One 30 minute lesson that she is enjoying is far more valuable than an hour that she finds tiring and tedious.

She needs to want to be in the room for it to be of any benefit to her. If it's a chore the whole thing is pointless.

MrsOakenshield · 23/01/2014 20:21

goodness, I think some of the responses here are harsh. Being sent to bed without tea once is not the end of the world, nor is it abuse - it would be if it was used regularly as a punishment but I have no understanding that that is the case here.

OP, I think you need to find another way to maintain your DD's links with Spain and her birth language. A group situation would be better. One-to-one tutoring after school for an hour at this age is a bit much, I think.

DVDs are a good idea too - it may be a bit young but I'm sure Pocoyo (narrated for the UK market by Stephen Fry) is Spanish. And what about Spanish sound story books? A Spanish singing class? Do you attend Mass - I don't know where you are but there is certainly a Spanish church in London, probably in other cities too.

kitchensinkmum · 23/01/2014 20:27

Hands up all perfect parents ? Oh ! No hands going up. Youngwidow
I'm sure you are doing your best

TheGreatHunt · 23/01/2014 20:38

Can you have a weekend Spanish tutor who maybe takes her out and talks in Spanish?

She's only 5. You discipline too harshly now and you will rue it when she's older.

I can remember few punishments as a kid but the one incident I remember is mum sending me and my brother to bed early with no dinner. I don't even remember what I'd done wrong - so clearly the punishment didn't work in that respect.

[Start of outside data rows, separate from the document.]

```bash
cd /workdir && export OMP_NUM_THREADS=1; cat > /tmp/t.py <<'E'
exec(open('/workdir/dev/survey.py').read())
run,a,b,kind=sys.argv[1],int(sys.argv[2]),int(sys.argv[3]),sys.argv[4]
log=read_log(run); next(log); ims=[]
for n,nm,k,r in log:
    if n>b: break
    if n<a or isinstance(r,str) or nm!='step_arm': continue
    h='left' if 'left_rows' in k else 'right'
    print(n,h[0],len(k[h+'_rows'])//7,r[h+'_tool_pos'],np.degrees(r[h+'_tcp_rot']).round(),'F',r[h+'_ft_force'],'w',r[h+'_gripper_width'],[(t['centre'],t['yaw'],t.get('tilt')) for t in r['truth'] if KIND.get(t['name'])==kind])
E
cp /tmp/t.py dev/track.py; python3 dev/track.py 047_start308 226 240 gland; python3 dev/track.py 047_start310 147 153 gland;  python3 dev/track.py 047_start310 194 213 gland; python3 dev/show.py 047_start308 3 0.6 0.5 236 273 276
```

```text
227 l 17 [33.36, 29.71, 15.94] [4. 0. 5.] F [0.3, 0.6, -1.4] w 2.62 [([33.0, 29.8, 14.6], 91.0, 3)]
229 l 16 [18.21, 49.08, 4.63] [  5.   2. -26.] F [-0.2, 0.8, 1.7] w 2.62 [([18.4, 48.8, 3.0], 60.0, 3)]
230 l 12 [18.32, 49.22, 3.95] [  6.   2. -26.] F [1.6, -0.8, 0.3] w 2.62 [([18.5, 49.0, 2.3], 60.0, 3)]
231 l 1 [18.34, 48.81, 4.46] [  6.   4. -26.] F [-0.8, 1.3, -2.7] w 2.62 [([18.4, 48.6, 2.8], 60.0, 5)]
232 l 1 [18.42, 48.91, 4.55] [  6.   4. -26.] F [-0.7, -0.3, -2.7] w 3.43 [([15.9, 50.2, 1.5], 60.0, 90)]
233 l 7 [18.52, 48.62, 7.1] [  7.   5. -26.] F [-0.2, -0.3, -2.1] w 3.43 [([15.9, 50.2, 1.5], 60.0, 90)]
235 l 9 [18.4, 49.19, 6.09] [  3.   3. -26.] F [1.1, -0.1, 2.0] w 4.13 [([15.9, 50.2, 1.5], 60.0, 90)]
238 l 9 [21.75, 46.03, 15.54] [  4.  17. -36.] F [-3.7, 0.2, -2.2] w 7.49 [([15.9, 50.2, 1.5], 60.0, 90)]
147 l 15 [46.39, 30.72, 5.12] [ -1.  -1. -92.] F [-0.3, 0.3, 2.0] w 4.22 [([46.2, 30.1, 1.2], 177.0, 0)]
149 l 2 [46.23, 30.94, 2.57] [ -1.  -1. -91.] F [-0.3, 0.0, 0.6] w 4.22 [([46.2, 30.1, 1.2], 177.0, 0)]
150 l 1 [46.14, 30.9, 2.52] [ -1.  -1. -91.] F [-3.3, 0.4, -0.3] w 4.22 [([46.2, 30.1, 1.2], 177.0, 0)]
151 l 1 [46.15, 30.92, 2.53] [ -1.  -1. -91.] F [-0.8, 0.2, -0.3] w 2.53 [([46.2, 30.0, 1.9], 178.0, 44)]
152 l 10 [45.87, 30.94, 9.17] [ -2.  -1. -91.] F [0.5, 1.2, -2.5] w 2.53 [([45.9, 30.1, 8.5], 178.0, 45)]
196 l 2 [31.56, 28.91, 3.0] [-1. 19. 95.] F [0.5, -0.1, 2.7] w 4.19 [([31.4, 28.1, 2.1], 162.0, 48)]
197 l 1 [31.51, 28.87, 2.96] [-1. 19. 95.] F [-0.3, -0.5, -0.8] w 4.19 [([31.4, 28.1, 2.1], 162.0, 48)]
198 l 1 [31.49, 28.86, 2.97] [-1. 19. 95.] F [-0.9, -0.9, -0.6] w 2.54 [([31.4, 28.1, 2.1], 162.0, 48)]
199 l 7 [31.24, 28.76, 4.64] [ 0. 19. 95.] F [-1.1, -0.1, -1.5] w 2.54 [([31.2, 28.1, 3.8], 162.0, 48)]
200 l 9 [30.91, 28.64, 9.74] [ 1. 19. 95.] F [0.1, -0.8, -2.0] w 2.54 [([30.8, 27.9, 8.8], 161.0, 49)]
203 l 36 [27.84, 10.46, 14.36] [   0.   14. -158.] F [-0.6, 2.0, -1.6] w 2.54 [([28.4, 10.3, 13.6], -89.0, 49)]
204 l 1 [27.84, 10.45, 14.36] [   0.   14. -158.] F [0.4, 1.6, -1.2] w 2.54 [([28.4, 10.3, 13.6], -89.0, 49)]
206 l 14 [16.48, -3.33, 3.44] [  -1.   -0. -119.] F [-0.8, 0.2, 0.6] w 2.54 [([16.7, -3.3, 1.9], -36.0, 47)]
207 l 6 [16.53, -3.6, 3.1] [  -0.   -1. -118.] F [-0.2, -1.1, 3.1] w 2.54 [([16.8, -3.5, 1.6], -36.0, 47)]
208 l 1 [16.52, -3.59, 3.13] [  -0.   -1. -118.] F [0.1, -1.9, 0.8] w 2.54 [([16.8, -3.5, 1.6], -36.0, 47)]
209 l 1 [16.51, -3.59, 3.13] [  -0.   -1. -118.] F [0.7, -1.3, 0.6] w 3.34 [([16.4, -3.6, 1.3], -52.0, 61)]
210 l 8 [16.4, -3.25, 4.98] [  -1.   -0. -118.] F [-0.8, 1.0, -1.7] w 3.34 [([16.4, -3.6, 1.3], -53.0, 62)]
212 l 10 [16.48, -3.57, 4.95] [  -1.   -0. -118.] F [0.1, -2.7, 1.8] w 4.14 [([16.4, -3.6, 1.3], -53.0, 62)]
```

millyrainbow · 23/01/2014 20:39

Do you speak Spanish? Could you not set aside some time each day to chat in Spanish? If not could you take some lessons together? Your could both have lots of fun learning together. Smile

MiaowTheCat · 24/01/2014 07:54

This reply has been deleted

Message withdrawn at poster's request.

fanjoforthemammaries7850 · 24/01/2014 07:58

Glad you are not going to withhold food again. If you imagine being 5 and someone doing it to you it isnt nice.

I agree with everyone..if she is usually good you beed to rethink the lessons. Have a break..make them more fun or change the time maybe to the weekend.

Or just read a few spanish books with her yourself.